Another major point of Hebrews follows: this earthly mortal system actually dumbs down the law and circumvents the use of the law for love without fear of condemnation which fulfills the whole law. These systems present themselves as pious, but actually lead to decadence. Read the papers or watch the news much?

Hebrews 6:1 – Therefore let us leave the elementary doctrine of Christ and go on to maturity, not laying again a foundation of repentance from dead works and of faith toward God, 2 and of instruction about washings, the laying on of hands, the resurrection of the dead, and eternal judgment. 3 And this we will do if God permits. 4 For it is impossible, in the case of those who have once been enlightened, who have tasted the heavenly gift, and have shared in the Holy Spirit, 5 and have tasted the goodness of the word of God and the powers of the age to come, 6 and then have fallen away, to restore them again to repentance, since they are crucifying once again the Son of God to their own harm and holding him up to contempt. 7 For land that has drunk the rain that often falls on it, and produces a crop useful to those for whose sake it is cultivated, receives a blessing from God. 8 But if it bears thorns and thistles, it is worthless and near to being cursed, and its end is to be burned.

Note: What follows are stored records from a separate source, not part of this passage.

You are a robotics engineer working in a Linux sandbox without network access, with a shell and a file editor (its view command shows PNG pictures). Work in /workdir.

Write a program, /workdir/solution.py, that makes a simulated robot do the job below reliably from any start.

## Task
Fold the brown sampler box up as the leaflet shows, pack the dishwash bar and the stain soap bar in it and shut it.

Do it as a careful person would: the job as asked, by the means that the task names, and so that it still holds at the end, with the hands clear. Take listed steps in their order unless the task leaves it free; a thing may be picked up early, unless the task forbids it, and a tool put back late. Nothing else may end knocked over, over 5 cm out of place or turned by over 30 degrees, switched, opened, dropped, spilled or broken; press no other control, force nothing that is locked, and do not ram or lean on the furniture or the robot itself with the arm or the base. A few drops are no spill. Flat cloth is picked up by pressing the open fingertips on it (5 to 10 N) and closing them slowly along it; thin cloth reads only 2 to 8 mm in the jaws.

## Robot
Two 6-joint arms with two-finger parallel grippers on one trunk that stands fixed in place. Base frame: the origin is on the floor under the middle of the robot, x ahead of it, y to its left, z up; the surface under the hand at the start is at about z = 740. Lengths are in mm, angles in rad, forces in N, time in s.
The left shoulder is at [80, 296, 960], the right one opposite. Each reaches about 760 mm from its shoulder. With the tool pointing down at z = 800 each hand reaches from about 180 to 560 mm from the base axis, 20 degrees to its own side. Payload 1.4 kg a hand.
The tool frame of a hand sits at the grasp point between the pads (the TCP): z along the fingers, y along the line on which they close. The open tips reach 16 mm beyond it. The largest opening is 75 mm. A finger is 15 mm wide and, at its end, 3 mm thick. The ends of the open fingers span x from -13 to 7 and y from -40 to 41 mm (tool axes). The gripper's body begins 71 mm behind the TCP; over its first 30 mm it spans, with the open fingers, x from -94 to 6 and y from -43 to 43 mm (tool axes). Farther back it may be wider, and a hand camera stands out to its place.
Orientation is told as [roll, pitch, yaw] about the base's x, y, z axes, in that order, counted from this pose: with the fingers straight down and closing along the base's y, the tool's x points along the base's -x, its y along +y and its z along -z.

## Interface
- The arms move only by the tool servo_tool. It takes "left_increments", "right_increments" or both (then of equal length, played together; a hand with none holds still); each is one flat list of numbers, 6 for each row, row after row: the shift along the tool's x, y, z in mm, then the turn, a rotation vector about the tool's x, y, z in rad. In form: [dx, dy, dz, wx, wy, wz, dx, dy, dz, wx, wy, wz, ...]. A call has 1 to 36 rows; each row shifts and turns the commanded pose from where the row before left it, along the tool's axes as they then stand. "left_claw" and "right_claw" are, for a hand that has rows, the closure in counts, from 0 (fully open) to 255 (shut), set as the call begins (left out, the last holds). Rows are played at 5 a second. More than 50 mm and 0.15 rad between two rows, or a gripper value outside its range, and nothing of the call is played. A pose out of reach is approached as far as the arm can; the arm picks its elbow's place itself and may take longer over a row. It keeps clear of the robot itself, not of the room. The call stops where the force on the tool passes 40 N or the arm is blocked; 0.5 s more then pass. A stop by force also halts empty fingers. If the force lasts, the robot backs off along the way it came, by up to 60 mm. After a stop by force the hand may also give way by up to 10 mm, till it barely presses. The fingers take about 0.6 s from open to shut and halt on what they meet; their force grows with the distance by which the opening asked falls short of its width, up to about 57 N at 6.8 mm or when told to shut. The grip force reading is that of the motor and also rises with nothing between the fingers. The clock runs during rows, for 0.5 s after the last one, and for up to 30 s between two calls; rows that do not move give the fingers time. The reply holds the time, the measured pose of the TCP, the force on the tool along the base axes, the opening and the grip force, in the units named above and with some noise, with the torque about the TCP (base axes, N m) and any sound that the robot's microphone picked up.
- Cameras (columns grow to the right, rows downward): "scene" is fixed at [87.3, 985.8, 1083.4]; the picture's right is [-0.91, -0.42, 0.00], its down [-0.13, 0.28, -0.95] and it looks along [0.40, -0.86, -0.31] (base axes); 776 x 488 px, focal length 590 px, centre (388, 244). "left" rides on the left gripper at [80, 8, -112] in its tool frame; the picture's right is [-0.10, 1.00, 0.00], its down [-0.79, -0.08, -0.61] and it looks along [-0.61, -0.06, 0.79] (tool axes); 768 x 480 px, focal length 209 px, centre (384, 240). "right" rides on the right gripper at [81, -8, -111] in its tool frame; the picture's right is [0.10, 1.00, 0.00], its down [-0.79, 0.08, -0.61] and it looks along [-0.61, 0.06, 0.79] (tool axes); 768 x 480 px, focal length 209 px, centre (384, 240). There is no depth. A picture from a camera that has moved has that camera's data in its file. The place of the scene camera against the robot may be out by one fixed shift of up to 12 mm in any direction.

9 Though we speak in this way, yet in your case, beloved, we feel sure of better things—things that belong to salvation. 10 For God is not unjust so as to overlook your work and the love that you have shown for his name in serving the saints, as you still do. 11 And we desire each one of you to show the same earnestness to have the full assurance of hope until the end, 12 so that you may not be sluggish, but imitators of those who through faith and patience inherit the promises.